Una colombiana diversa
Me educaron para tener novio, después marido, para ser abuela, para ser un montón de cosas que se supone que deben ser las mujeres. Y no hablo de mi familia solamente, hablo del colegio femenino, de la iglesia, de las propagandas y películas de cine y televisión, de los juguetes que recibía en navidad y cumpleaños, las ollitas, las muñecas, las vajillitas, el color rosado. Nadie me dijo que estaban las otras opciones, las tenían bien escondidas. Pero algo en mi interior me decía que debía haber algo más. Y aunque jugué con muñecas, ollitas y vajillitas, me sentía diferente a las demás niñas. No soñaba con el vestido blanco ante el altar, ni con el flamante novio que un día me llevaría a una casa grande, donde yo sería una perfecta esposa y madre.

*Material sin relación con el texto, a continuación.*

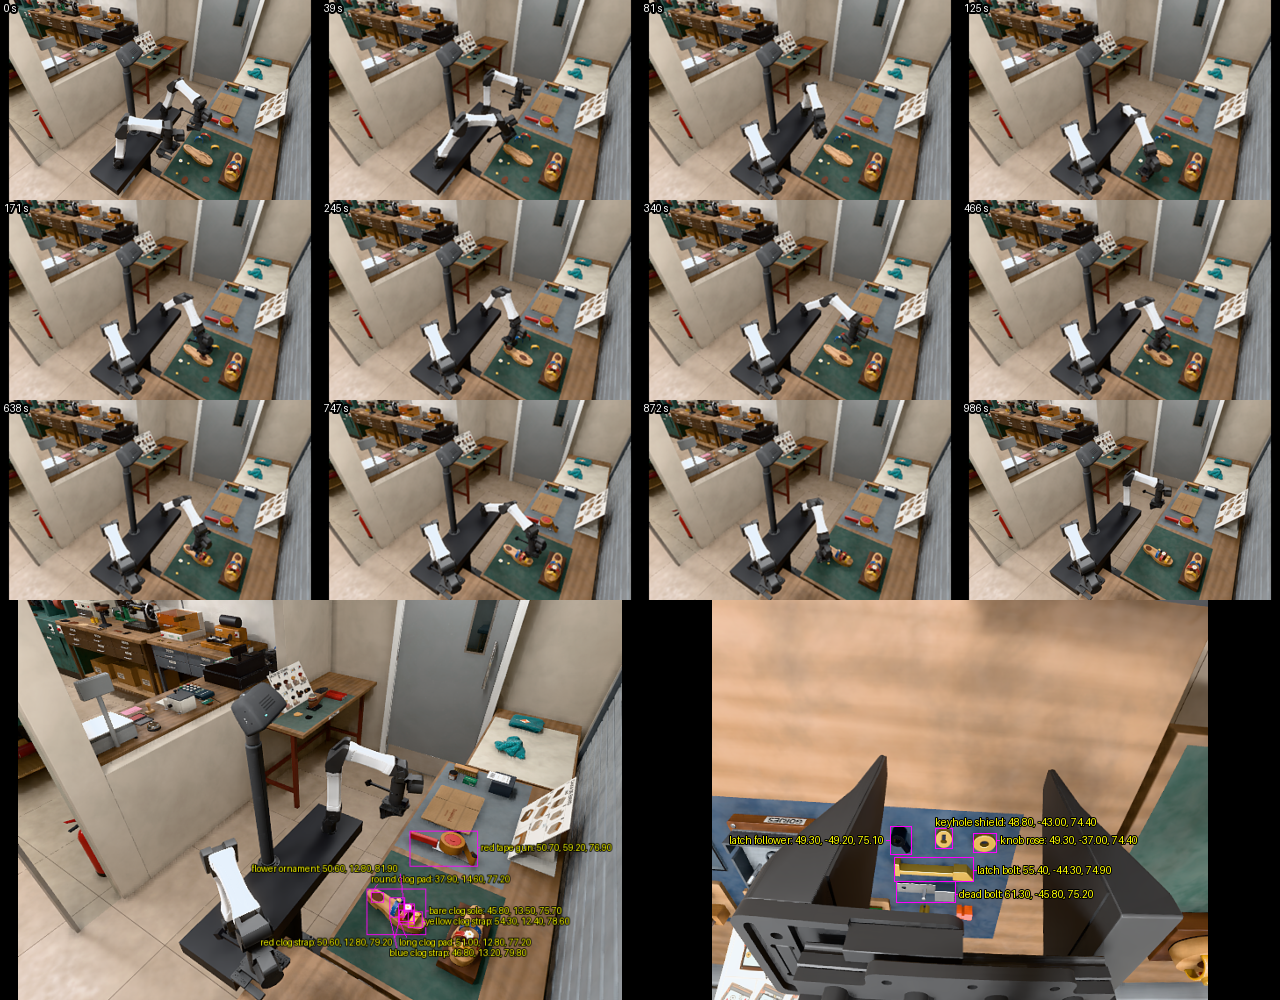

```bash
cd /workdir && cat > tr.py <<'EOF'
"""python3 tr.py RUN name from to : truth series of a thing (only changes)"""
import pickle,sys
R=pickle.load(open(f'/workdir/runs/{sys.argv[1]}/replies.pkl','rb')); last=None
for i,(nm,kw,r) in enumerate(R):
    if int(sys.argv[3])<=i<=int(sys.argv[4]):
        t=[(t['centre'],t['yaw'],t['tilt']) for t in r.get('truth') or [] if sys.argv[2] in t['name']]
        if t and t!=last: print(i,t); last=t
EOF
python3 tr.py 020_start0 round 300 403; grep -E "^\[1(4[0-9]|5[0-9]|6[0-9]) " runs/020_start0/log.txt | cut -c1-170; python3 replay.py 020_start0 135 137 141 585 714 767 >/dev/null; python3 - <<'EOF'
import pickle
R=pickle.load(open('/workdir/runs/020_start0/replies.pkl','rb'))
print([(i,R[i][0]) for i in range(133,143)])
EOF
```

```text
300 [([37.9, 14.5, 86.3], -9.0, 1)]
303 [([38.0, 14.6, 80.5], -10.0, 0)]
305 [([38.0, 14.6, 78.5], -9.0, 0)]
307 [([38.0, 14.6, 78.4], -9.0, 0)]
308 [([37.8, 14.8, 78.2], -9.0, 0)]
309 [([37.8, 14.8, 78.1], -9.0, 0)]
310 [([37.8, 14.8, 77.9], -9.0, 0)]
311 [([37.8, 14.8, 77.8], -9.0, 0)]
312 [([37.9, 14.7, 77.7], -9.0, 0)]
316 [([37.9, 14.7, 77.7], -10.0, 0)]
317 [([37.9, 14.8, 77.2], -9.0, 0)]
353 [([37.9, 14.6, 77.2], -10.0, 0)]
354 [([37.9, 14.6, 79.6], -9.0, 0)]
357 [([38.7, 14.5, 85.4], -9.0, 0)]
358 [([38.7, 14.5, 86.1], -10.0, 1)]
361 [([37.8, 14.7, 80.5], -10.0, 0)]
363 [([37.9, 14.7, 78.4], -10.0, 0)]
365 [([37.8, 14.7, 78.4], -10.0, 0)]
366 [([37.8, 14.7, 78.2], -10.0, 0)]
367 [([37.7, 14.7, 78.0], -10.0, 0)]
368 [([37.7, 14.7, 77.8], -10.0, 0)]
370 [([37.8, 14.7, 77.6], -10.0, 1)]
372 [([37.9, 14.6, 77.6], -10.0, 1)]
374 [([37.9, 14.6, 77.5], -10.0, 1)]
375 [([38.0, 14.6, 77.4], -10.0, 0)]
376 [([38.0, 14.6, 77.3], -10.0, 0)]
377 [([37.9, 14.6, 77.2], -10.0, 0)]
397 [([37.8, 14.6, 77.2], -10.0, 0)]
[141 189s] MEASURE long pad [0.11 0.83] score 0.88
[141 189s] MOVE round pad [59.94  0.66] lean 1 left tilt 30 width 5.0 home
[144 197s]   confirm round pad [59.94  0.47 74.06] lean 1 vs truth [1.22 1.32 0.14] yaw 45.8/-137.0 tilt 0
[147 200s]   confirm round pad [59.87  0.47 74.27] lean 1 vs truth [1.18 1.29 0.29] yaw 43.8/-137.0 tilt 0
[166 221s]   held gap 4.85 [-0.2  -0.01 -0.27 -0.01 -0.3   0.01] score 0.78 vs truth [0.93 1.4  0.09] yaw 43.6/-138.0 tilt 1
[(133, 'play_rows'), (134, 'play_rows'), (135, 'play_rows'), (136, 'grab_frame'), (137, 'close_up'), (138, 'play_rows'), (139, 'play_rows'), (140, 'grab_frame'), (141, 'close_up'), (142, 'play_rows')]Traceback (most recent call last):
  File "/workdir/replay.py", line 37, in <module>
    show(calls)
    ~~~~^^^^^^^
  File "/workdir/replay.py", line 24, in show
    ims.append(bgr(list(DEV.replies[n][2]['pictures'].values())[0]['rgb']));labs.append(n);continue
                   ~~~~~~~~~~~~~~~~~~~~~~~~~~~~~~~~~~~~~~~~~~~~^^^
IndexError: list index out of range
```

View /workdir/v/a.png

Los años pasaron, tuve novios y fui madre y esposa y mujer separada y viuda y finalmente, soltera. Amé mi soltería a pesar de los comentarios de que aún era joven para rehacer mi vida como si ella estuviera deshecha. Qué equivocados estaban. Al contrario, mi vida se estaba volviendo a armar. Entonces descubrí que había estado viviendo sueños prestados y que no tenía los míos. Miento, los tenía, pero estaban ahí guardados, como tesoros, como amados pecados. Pero uno no puede escapar a su esencia y ella salta y se libera de sus cadenas en el momento menos pensado, aunque esté atrapada tras mil candados, tal y como lo hacía el gran mago Houdini.
Entonces a los treinta y cinco años, descubrí que era capaz de sentirme atraída por una mujer. Me llené de miedos y de preguntas que no lograron detenerme. Puedo decir que, a esa edad tuve una segunda adolescencia llena de nuevas sensaciones y, sobre todo, de nuevo conocimiento de mí misma. Maravillada vi abrirse ante mí, una enorme puerta que me mostró un mundo que se me había ocultado desde siempre, el de las diversidades sexuales, que son mucho más que hablar de homosexuales, bisexuales y lesbianas. Un mundo prohibido, juzgado, maltratado, vilipendiado, perseguido. Pero también un mundo lleno de amor, de alegría, de rebeldía y sobre todo, de valentía. Porque en una sociedad que juzga todo lo que no está colectivamente aceptado, que le tema a la diferencia, acosada por el pecado y amenazada por el infierno, hay que ser muy valiente para atreverse a vivirse uno mismo a pesar del terror al rechazo.
El miedo nunca me ha detenido, al contrario, me ha retado. Y con las vísceras revueltas y las piernas temblorosas, cerré los ojos y descubrí que estaba amando a otra mujer. Fue algo tan grande que tuve que contarlo, no podía quedarme yo sola con todo eso que estaba viviendo. Y claro, hubo consecuencias, salí por la puerta de atrás de una empresa a la que le había entregado mi alma durante años y sentí dolor y rabia, pero me levanté. Aprendí a trabajar diferente, a ser mi propio jefe, aprendí que la seguridad es una ilusión y que como mujer tengo una fuerza, un fuego, un enojo de siglos de maltrato histórico, una certeza de que no necesito un príncipe que me salve, porque yo soy la única Reina que gobierna en mi vida. Confieso que aún vivo con un pie en el closet y uno afuera de él. Han pasado muchos años desde ese renacimiento. Aún me protejo, pero sé llegará el día en que los dos pies estarán afuera, pisando firme, caminando en paz y con la cabeza en alto, agarrada de la mano de la mujer que acompaña mis días. Y sueño ese sueño para todas las mujeres, que, como yo, no sueñan con el príncipe azul.